The electorate has evolved it now demands leaders who listen, not those who lecture; who serve, not those who command. Traffic Commander Fredrick Ochieng’ explained while speaking to Citizen TV, “If they happen to get that clip and the registration number of that vehicle, they will summon whoever was driving that vehicle at that particular time for questioning, and then action will be taken.” According to Police Spokesperson Nyaga Muchiri, only ambulances, fire brigades, the President’s and Deputy President’s convoys, and military vehicles on special duty are allowed to overtake or use the opposite lane.

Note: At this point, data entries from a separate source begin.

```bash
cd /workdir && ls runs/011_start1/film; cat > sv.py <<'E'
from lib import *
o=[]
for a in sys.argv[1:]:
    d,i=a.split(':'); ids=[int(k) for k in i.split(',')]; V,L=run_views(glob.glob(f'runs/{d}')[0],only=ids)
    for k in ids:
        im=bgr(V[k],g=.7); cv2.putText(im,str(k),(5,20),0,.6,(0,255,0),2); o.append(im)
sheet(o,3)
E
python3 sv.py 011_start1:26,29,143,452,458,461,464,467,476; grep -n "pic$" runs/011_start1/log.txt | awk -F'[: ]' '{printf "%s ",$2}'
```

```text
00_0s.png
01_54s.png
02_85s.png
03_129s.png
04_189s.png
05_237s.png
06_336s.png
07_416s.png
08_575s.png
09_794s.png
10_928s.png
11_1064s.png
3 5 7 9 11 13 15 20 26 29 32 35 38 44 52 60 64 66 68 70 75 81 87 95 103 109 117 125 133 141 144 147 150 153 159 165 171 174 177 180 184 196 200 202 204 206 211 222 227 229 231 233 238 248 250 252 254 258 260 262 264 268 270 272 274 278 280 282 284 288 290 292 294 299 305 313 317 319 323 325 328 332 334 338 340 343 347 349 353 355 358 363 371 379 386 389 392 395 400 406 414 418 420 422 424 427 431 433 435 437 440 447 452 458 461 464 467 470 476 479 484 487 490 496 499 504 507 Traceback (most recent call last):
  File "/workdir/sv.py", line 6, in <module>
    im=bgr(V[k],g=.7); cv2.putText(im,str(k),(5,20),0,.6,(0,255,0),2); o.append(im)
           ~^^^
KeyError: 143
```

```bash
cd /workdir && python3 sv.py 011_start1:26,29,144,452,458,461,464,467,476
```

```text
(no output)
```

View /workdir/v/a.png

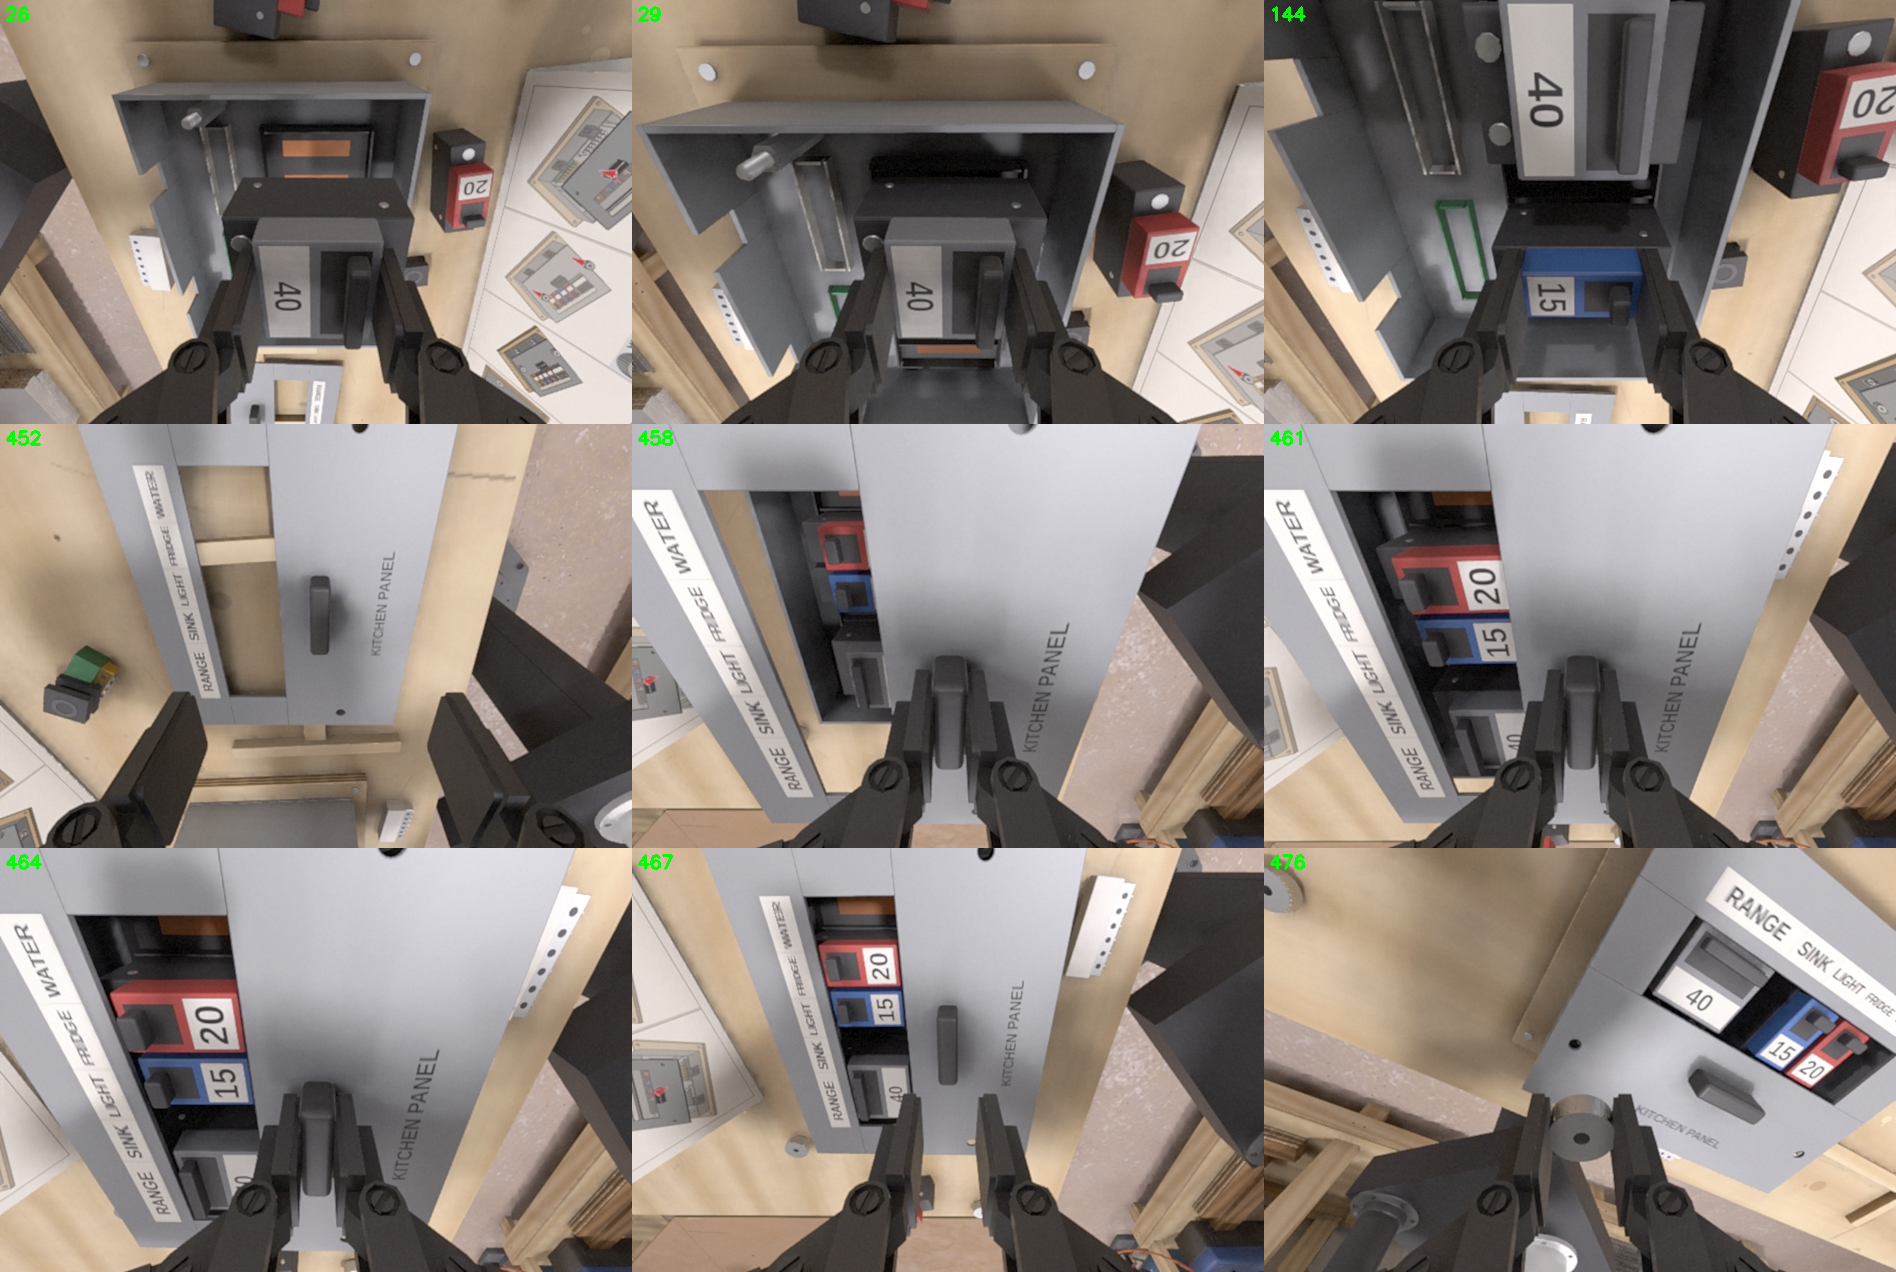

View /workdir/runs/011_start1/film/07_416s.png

Ochieng’ went on to clarify that “in fact, the diplomatic vehicle that was moving in the opposite direction wasn’t a diplomatic vehicle it was a car using a diplomatic number plate.” That revelation exposed a deeper irony: power pretending to be what it is not. The image of a fake diplomatic car forcing its way through ordinary citizens speaks louder than any speech about leadership. It is arrogance in motion a performance of privilege that fools no one.